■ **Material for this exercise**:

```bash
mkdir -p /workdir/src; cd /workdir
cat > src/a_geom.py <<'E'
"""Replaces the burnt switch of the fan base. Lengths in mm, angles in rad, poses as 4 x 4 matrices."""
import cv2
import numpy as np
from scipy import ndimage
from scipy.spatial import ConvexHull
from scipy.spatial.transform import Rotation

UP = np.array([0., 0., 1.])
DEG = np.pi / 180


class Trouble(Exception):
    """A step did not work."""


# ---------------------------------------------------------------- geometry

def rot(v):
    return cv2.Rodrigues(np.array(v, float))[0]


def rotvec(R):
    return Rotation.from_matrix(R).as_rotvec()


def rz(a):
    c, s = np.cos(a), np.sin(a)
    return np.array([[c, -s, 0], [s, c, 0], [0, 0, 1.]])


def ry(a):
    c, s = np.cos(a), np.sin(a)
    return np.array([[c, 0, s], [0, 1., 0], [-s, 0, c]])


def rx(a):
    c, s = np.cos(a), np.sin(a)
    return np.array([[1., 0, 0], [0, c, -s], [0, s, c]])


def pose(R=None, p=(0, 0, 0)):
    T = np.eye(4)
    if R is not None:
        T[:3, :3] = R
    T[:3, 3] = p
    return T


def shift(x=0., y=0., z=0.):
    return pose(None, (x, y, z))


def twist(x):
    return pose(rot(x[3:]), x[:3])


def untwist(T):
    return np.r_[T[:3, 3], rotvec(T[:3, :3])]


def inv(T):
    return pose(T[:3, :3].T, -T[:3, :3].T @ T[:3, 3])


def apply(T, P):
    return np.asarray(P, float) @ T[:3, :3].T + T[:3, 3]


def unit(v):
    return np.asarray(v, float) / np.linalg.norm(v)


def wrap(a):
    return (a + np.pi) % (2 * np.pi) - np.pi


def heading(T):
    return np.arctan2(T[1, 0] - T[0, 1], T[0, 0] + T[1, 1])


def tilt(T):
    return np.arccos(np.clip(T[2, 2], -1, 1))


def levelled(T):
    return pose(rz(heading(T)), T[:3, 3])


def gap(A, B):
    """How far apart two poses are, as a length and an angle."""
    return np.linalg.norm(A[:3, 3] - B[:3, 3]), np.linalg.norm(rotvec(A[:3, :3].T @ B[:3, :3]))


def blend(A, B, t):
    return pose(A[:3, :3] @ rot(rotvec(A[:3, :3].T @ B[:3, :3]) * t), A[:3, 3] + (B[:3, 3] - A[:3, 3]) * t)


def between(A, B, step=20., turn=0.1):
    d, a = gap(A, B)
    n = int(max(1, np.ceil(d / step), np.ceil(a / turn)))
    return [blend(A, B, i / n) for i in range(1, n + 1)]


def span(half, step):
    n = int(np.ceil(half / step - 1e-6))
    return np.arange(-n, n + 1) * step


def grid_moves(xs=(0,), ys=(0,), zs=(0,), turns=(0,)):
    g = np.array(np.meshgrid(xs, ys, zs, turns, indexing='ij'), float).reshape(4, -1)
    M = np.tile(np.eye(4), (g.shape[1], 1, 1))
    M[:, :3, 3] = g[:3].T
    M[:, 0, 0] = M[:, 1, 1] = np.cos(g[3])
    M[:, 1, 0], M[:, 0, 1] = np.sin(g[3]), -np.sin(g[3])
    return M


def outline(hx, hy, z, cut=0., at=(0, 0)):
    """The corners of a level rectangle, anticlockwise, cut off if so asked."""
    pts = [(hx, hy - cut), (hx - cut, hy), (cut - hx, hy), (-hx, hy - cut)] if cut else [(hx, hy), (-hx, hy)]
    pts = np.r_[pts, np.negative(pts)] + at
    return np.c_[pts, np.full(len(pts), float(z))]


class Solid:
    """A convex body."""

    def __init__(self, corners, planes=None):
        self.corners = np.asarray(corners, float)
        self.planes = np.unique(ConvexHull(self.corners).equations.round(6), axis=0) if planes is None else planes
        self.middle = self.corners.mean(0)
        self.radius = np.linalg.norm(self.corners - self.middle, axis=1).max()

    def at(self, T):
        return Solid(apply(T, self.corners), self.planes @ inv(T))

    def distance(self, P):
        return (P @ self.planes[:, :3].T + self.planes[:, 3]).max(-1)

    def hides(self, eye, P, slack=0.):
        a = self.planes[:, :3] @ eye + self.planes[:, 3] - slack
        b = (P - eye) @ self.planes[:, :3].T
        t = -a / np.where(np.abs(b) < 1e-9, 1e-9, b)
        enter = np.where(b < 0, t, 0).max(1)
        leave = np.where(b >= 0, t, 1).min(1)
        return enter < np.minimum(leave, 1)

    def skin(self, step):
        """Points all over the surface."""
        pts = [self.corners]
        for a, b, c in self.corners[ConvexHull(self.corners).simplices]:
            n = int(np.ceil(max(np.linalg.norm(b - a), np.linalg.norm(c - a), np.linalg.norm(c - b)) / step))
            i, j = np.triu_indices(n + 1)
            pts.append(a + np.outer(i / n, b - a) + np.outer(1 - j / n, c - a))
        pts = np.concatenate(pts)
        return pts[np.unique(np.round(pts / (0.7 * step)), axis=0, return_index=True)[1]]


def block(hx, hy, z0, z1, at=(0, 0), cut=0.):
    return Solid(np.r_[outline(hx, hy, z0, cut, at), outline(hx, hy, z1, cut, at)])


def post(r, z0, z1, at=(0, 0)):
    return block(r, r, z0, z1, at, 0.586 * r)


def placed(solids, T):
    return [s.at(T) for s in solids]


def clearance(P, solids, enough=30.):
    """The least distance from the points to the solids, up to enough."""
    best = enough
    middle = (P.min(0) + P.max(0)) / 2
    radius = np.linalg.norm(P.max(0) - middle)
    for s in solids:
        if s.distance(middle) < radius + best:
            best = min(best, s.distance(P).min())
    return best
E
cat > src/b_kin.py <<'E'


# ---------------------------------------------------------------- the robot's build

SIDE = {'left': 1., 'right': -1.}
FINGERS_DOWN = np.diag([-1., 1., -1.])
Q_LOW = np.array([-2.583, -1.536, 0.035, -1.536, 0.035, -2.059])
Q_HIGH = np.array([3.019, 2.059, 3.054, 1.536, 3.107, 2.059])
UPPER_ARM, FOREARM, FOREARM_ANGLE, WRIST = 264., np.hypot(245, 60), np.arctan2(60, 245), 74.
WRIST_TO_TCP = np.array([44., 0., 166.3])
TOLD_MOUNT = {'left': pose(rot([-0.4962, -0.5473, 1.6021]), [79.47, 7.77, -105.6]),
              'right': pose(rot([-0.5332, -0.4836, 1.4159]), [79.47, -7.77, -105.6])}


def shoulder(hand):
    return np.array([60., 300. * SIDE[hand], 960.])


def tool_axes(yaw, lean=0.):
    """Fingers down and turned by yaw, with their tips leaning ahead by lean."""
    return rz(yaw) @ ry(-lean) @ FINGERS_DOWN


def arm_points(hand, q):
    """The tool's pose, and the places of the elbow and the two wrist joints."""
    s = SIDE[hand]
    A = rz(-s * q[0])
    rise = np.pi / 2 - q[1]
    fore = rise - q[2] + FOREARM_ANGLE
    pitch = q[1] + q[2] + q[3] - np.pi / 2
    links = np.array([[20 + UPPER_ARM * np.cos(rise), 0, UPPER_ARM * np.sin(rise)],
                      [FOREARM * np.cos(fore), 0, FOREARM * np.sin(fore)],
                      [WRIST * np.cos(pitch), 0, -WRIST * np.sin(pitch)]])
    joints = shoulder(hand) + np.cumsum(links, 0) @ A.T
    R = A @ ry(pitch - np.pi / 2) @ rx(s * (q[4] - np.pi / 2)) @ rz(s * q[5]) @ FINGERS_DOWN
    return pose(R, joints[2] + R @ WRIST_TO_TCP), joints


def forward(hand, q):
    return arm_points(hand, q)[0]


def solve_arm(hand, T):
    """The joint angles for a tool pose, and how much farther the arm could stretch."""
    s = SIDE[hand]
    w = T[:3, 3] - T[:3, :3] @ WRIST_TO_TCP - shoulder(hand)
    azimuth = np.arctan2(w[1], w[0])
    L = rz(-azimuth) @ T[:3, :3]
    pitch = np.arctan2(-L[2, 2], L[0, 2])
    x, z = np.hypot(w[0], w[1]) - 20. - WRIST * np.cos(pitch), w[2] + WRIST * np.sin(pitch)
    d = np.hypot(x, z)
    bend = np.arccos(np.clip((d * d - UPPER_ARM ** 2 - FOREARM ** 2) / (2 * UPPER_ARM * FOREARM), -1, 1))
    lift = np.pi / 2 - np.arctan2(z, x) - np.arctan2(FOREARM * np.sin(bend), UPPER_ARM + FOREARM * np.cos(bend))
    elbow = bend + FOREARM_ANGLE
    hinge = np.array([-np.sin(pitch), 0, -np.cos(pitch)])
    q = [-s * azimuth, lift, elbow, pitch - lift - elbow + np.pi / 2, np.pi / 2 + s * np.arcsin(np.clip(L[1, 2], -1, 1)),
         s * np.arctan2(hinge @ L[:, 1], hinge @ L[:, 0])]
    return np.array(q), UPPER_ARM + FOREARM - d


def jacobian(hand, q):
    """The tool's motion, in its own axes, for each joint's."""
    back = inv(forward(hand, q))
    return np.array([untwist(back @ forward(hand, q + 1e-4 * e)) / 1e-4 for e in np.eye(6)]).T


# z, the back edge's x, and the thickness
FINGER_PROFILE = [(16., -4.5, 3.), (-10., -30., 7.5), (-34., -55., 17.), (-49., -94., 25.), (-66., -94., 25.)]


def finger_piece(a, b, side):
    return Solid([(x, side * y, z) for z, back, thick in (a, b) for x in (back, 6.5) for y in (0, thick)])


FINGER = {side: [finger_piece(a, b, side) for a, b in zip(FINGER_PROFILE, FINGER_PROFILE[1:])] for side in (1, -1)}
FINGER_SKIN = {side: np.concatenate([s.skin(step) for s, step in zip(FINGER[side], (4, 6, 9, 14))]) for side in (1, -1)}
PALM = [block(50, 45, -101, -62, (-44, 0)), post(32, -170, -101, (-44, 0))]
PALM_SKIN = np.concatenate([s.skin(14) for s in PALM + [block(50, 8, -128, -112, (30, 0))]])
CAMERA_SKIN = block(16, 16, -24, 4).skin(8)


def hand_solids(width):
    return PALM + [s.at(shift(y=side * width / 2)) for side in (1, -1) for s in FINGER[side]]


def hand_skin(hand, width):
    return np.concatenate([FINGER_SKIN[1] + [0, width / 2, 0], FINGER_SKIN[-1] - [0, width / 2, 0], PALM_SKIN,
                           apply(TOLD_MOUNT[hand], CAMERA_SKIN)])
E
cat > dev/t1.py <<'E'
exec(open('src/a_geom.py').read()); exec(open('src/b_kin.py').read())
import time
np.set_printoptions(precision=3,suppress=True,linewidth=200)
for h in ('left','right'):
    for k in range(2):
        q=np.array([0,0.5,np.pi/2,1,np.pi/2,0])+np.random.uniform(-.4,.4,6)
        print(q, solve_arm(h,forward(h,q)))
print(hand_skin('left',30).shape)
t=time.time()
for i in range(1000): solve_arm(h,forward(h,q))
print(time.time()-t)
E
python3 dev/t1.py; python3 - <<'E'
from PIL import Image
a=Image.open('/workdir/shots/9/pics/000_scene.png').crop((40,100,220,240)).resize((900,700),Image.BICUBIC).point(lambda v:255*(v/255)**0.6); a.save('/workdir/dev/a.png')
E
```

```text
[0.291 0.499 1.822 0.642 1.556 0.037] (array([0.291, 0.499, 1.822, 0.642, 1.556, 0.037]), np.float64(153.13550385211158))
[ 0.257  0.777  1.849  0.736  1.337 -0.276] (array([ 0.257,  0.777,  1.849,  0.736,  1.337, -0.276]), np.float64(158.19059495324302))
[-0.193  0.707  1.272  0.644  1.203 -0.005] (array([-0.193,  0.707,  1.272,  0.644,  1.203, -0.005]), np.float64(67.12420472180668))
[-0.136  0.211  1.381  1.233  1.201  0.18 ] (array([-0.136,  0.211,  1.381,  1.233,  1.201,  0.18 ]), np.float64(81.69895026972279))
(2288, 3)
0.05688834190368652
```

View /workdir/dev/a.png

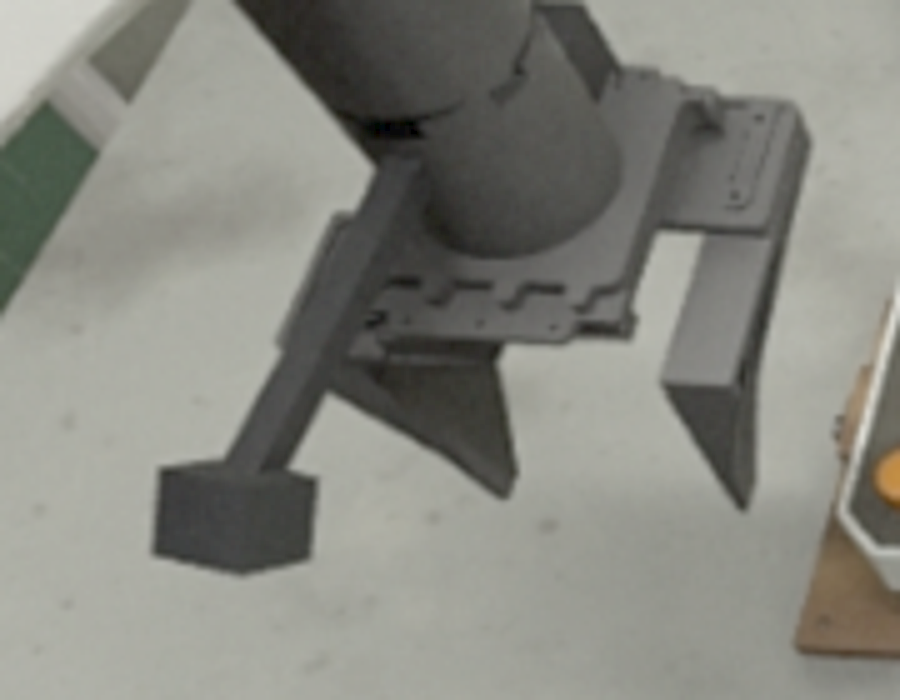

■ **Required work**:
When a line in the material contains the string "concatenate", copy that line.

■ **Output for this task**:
        pts = np.concatenate(pts)
FINGER_SKIN = {side: np.concatenate([s.skin(step) for s, step in zip(FINGER[side], (4, 6, 9, 14))]) for side in (1, -1)}
PALM_SKIN = np.concatenate([s.skin(14) for s in PALM + [block(50, 8, -128, -112, (30, 0))]])
    return np.concatenate([FINGER_SKIN[1] + [0, width / 2, 0], FINGER_SKIN[-1] - [0, width / 2, 0], PALM_SKIN,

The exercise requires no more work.